Read the prescription!

Rancière doesn't deny the existence of a fundamental inequality in the phenomenon of education. But (he argues) this is not an inequality of intellects, but rather an inequality of volitions. It is the willingness to learn (to give up everything else in order to learn) that truly makes a difference between the one who knows and the one who doesn't. And then again, the one who doesn't know is not necessarily inferior. He/she is simply not interested. Or (which is worse) he/she is not interested because he/she is constantly kept in check by a massive apparatus of social and political constraints which give them tasks to complete, jobs to finish, positions to fill, thus making it impossible to approach education in ways that are non-professional.
And so, we get to learn writing according to prescriptions. Not only are we force-fed with genres, templates, models, we are also reminded of the sanctions applicable in case of non-compliance. Consider plagiarism, and the qualifications of dishonesty, stealth, or wrongful appropriation. A whole rhetoric of criminality scares the soul out of us every step of the way.
Miracles, of course, are not possible under such conditions. The thing that singularises miracles is their disrespect for rules. In order for a miracle to take place it has to contravene. It has to surprise by non-compliance. And this is why writing, when taught in schools, isn't much fun.
Remember Descartes? He started his method with a negation of all schools. That’s why his realization (Je pense, donc je suis) comes as a shock, as a surprise that reconfigures the ground of all education; as a miracle, to some extent.
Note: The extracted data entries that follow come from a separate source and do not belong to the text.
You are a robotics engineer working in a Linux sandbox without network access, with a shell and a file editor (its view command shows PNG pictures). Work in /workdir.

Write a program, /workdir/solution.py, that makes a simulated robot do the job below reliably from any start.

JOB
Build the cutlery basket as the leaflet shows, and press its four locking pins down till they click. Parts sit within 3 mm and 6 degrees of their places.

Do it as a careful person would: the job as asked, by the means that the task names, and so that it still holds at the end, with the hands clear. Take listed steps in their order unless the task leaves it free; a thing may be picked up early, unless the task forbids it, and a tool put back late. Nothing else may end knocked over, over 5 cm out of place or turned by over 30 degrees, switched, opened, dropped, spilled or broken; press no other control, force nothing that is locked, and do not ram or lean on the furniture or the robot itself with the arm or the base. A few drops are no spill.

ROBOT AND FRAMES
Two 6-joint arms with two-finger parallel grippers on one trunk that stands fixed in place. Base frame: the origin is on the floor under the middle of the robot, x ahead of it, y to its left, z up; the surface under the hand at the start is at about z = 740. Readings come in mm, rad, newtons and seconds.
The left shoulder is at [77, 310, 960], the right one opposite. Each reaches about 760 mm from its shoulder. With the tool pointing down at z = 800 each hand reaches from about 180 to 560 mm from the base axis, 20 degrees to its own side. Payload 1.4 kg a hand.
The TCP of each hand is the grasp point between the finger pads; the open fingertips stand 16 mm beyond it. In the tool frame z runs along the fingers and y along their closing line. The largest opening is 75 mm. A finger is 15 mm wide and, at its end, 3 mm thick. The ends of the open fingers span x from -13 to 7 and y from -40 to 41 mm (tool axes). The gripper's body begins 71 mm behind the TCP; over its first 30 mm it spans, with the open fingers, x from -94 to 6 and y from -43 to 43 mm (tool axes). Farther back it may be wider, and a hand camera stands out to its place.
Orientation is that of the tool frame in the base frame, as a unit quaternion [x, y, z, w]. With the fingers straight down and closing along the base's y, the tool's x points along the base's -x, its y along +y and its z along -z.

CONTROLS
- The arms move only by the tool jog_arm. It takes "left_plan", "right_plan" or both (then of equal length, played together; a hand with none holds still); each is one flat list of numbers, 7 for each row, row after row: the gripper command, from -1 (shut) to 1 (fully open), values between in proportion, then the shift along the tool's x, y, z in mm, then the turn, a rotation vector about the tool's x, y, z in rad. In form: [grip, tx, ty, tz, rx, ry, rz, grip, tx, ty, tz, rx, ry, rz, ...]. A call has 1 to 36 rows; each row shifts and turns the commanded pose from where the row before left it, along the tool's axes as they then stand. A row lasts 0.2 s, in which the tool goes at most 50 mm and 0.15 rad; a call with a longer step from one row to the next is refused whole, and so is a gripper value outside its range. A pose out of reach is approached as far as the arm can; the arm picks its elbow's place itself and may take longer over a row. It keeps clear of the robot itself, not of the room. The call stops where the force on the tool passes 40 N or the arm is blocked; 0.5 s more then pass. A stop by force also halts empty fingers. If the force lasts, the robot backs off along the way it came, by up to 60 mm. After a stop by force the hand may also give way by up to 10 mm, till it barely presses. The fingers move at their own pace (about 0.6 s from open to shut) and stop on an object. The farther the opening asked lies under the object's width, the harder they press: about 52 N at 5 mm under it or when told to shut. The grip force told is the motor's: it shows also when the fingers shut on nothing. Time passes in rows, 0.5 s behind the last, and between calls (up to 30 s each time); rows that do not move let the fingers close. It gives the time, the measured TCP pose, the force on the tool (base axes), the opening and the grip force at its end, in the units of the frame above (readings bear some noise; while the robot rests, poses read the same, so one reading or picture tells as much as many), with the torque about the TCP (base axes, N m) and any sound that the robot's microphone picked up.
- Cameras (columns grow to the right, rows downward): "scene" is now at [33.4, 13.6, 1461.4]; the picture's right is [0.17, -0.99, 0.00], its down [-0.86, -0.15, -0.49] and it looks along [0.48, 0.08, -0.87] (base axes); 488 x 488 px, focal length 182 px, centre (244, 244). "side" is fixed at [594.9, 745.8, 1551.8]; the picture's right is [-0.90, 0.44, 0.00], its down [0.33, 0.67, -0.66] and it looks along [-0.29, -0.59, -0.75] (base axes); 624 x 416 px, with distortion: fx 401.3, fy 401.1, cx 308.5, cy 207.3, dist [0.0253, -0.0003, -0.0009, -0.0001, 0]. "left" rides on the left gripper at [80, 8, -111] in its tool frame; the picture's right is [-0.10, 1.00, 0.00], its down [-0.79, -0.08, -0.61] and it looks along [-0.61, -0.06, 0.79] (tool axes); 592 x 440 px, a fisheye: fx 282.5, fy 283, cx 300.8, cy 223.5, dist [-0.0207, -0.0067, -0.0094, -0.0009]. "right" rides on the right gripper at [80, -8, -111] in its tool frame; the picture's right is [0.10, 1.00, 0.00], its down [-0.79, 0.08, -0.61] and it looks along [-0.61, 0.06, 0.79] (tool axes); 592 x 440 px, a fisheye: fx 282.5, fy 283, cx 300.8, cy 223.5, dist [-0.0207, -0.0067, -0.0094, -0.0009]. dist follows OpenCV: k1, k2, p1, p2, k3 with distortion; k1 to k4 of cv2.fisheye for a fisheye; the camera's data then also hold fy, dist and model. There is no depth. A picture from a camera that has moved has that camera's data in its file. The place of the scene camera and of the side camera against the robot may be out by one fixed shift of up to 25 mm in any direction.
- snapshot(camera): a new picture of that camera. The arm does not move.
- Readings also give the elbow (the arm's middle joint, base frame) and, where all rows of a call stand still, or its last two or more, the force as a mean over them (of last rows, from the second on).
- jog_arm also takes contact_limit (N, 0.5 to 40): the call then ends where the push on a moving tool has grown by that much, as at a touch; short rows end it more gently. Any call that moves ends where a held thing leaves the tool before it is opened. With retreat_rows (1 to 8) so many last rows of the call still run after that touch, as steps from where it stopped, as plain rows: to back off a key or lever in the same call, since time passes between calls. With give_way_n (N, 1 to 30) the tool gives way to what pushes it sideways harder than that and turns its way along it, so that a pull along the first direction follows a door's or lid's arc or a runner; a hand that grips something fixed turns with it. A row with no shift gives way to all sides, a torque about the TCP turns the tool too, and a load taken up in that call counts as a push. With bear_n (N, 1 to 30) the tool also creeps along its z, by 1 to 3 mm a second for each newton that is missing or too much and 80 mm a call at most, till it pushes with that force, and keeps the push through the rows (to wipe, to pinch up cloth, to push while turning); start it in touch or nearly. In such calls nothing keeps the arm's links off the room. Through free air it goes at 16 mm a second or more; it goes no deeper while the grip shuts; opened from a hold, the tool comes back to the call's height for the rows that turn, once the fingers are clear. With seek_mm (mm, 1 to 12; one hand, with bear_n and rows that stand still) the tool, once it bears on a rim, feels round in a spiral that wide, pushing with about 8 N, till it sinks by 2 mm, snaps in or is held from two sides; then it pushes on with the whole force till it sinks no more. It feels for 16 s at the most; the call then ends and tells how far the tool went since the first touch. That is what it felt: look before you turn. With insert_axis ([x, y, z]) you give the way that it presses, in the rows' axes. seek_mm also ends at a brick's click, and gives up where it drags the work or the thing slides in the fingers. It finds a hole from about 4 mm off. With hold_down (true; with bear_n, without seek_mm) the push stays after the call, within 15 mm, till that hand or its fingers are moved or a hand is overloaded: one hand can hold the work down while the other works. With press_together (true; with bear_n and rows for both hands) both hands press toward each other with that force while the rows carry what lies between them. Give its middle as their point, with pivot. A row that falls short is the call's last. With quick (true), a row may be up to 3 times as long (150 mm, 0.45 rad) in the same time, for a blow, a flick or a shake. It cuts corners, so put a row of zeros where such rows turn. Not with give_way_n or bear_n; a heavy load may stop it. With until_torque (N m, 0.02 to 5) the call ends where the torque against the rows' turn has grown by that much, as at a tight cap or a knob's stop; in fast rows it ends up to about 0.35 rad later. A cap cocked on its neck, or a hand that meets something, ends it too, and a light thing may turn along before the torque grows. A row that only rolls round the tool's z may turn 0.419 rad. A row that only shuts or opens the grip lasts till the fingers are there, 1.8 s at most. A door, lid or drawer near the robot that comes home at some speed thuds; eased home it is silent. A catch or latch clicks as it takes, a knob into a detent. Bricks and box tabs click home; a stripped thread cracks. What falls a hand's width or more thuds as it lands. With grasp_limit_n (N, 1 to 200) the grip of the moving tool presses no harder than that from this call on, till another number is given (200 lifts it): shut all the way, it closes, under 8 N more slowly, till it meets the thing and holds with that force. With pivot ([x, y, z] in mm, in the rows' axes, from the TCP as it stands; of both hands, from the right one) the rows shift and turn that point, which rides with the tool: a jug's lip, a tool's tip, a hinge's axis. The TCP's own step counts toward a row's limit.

Once Descartes discovers the essence of man in his ability to reason, the fun can start all over again.

No epiphanies, please!

But schools forbid situations where the learner comes suddenly upon a realization, especially when the realization doesn't happen under the mentor’s control. They are even fiercer when it comes to self-taught individuals. Auto-didacticism is rejected by educational institutions for obvious reasons: if you’re capable of teaching yourself, what’s the use of the school? The school is an institution, there’s no secret in it. And thus, to most of us, the discovery of writing is not a discovery at all but an encounter with the disciplining power of schools.

Source: Edudemic
Sadly enough, we don’t perceive the encounter with writing as an explosion, as rapture. Writing is prepared for us and we are prepared for the meeting with writing. There’s an arranged marriage between us. We learn how to draw circles and lines and how, for instance, to associate the letter C with an open mouth, and D with an open mouth carrying a stick. In essence, writing is first drawing, which is acquired ability to reproduce (i.e. approximate) things. As Serge Tisseron points out with a pert psychoanalytic wink, writing as a graphic gesture has its origins in drawing, or the leaving of traces upon a page. There is, in other words, another stage that precedes the inscriptional technique we call writing. Writing, you see?, really has no chance to surprise us.

History and materiality

But there is another, more obvious reason why writing and miracles are not exactly on the same page; and that is the fact of writing’s history. Now, in the second decade of the twenty-first century, we come in contact with writing not as a craft but as a mass of accumulated productions. Millions and millions of pages, infinities of words, letters impossible to count. The deluge is apparent not only in the traditional forms, but also, and more prominently, in the new digital media. Now, more than ever before, writing comes to us wearing the outfit of endlessness. Now, more than ever before, it is possible to see Borges’ infinite library materialized as an exceptional accumulation. Of course, this is not a thing of the twenty-first century. The superabundance of texts has been called to attention at various points in the history of writing; but to a reader at the beginning of the twenty-first century it appears more pressing because of the diversification of the means of production. We already have behind us a history so vast, a multitude of texts so baffling, an ease in handling writing tools so obvious, it is impossible to pretend we didn't know. Writing is upon us before we open our eyes. We wear it on the bracelet in the maternity ward: the label to carry for the rest of our lives.

Source: ABC News
And then there’s also the material maintenance of writing in general. Writing implements used to come, not long ago, in support of writing, as consequences of writing (post-writing, so to speak). The new digital technologies, however, precede, motivate, encourage writing. They make writing unavoidable. Among the machines of our times there are many which have been invented with the sole purpose of generating new forms of writing. The multimodal composition that dominates the online world is not a consequent but a precedent of digital writing. Writing is now designed rather than laid upon the page in a reliable linear fashion.

Source: Digital Trends
Design, of course, presupposes conscious planning, scheduling, forecasting, organization, programming, calculation, premeditation, scheming. The design of digital texts is a cunning design. It makes writing fit into patterns that are no longer appreciated by other humans, but by machines. Digital writing is first and foremost writing to the satisfaction of algorithms. And that makes writing, once again, incapable of performing miracles.

Sunday 13 July 2014

From the ground up

What is Magritte’s faux pipe an enlightenment of? What do we learn from it? We learn the lesson, the great lesson, the only truly important and significant lesson we are likely to learn from works of art, the lesson of our position vis-à-vis Being. And here I am again, incapable of distancing myself from the problem of Being, bound to it, my feet immobilized, my mind defeated. Being is always there, always present. In saying this, I am stating my ontological confidence in things immutable. God is always there, in everything there is: this is religious certitude at its most fundamental. (Can you see how religion becomes philosophical? Can you see how philosophy becomes religious? Haven’t they always been?)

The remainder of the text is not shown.